After having a particularly disturbing vision involving the missing children (whose makeup is pretty subpar and lame) where Bughuul appears before him and realizing the true depth of what he has walked into, Ellison destroys the projector and film and moves his family out of the house and back to their old home.  At their old home he is dismayed to discover the same box of film and projector hiding out in his attic, only now it contains an envelope labelled “extended cuts”..  and being the sane and obviously rational person he is, he of course loads it up and re-watches all of the snuff films with their extended endings in which he finds that the missing children present themselves as the killers of their own families.  He also receives a phone call from the junior police officer informing him that the connection between the families involves all of the houses they have lived in and each family lived in the house where the previous family had been murdered and the murders are triggered by moving, meaning that Ellison and his family are next.  At this point Ellison is horrified and also possibly drunk and looks into his coffee cup and sees a kind of greenish substance floating in his coffee that is also for some reason glowing, and finds a note from his daughter reading “Good Night Daddy” and he promptly passes out.  I should mention to at this time that all of the families in these murders had previously been drugged as well, so I guess that’s what that glowstick fluid was, as to why someone would go to all the work of planning a gruesome multiple murder only to sedate the victims beforehand is beyond my realm of thinking.  Maybe it was pagan deity magic potion?
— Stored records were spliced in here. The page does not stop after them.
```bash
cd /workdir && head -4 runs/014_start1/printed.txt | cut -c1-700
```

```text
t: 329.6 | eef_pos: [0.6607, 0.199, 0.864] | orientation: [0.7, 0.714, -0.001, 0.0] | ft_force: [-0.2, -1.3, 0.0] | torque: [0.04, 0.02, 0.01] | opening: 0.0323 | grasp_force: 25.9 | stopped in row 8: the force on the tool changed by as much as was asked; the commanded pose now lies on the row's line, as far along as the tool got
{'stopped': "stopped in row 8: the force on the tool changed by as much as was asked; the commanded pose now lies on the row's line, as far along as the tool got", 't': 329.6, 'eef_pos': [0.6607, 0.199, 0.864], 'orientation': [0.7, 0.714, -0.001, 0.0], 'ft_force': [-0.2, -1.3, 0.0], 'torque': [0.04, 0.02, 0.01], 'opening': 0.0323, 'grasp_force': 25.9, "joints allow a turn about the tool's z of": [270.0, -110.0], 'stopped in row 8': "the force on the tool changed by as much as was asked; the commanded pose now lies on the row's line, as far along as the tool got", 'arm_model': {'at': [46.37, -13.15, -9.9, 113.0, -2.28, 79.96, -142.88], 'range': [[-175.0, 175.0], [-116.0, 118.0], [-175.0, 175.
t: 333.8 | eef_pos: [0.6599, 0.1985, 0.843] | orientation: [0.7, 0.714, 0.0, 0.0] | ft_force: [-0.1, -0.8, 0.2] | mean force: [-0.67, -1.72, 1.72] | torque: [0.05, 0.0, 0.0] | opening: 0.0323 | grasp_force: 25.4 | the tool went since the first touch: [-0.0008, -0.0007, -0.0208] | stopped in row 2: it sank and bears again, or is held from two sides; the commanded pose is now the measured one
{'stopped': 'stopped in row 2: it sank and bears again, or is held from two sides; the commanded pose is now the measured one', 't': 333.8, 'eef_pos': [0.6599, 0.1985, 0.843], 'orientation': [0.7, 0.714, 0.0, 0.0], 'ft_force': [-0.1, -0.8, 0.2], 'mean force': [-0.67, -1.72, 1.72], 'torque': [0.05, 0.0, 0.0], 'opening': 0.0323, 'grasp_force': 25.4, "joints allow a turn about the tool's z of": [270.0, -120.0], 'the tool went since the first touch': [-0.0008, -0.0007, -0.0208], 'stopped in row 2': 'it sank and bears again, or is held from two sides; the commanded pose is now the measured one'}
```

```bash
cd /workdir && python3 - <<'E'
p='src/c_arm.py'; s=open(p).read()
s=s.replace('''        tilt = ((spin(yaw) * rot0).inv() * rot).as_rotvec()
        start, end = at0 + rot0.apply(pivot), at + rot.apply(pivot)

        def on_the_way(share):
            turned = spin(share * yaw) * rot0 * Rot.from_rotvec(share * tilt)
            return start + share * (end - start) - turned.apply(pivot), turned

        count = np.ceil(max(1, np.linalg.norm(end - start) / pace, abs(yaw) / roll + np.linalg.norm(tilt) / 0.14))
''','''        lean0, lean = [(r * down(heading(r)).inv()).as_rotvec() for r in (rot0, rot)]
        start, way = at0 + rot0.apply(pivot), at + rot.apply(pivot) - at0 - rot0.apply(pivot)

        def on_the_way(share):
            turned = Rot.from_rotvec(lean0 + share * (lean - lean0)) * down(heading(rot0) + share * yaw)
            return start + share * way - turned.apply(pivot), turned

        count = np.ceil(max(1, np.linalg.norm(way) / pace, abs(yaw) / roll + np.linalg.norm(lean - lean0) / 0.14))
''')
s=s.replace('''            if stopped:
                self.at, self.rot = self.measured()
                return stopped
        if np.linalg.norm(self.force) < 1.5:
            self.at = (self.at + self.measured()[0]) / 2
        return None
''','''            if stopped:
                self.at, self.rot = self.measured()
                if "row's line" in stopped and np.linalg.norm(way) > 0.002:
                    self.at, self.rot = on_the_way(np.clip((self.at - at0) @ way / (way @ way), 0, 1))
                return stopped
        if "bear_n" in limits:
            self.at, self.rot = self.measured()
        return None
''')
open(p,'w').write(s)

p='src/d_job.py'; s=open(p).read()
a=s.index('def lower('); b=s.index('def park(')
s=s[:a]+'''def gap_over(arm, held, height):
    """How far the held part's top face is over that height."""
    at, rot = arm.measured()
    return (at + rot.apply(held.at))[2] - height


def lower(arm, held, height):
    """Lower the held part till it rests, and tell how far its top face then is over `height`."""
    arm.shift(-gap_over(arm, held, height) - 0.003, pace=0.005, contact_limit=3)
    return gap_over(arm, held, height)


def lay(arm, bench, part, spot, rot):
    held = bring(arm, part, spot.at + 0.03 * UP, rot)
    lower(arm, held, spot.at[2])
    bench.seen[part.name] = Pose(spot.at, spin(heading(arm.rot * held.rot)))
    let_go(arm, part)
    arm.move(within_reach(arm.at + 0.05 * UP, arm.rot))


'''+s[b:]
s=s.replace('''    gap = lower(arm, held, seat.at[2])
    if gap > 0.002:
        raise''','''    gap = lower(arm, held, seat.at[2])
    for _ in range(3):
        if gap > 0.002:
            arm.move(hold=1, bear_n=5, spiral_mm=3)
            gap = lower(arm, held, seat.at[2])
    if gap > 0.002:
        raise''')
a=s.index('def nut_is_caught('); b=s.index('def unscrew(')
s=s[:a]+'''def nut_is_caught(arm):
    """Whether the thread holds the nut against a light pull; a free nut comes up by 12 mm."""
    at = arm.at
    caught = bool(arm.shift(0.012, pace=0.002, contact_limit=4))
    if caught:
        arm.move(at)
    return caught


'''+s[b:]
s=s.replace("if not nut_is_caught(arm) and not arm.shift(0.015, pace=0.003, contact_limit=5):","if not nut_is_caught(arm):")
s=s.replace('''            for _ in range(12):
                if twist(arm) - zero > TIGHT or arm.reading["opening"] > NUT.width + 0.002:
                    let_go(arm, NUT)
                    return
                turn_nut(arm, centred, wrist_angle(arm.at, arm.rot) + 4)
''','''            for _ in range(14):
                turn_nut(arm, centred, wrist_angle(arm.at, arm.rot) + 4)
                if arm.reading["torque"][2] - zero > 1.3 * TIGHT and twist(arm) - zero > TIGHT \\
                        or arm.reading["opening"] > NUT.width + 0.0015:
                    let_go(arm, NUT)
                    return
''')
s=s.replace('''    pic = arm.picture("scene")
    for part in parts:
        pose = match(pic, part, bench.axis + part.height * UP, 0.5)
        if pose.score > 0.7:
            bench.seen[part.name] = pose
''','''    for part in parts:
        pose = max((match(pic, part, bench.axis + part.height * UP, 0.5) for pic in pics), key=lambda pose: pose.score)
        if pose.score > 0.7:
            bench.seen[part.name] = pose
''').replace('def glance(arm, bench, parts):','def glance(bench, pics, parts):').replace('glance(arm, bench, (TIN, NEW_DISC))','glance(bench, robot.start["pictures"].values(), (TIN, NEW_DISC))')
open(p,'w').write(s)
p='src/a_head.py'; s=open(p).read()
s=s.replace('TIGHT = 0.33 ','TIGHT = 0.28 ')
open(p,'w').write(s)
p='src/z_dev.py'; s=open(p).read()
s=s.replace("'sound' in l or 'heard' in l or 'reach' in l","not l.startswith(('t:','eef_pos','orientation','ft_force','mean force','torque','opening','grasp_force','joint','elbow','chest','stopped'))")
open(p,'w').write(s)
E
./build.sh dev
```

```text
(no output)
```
Anyways, our Good Buddy Ellison wakes up to find himself bound and gagged with his wife and son also bound and gagged while his creepy painter daughter wields simultaneously an axe and a Super 8 camera.  She leans forward and tells him “I’m going to make you famous again” and then murders her father, mother and brother and paints pictures on the walls using their blood and then rewatches the murder tape she has just made and in the tape sees the missing children watching her.  As she watches the children watch her, Bughuul appears behind her and the children flee and Bughuul scoops the little girl up into his arms and they disappear into the movie.  The movie end cuts with the box of film containing a new reel of film called “House Painting” and then Bughuul appears meaning I guess that he’s watching us?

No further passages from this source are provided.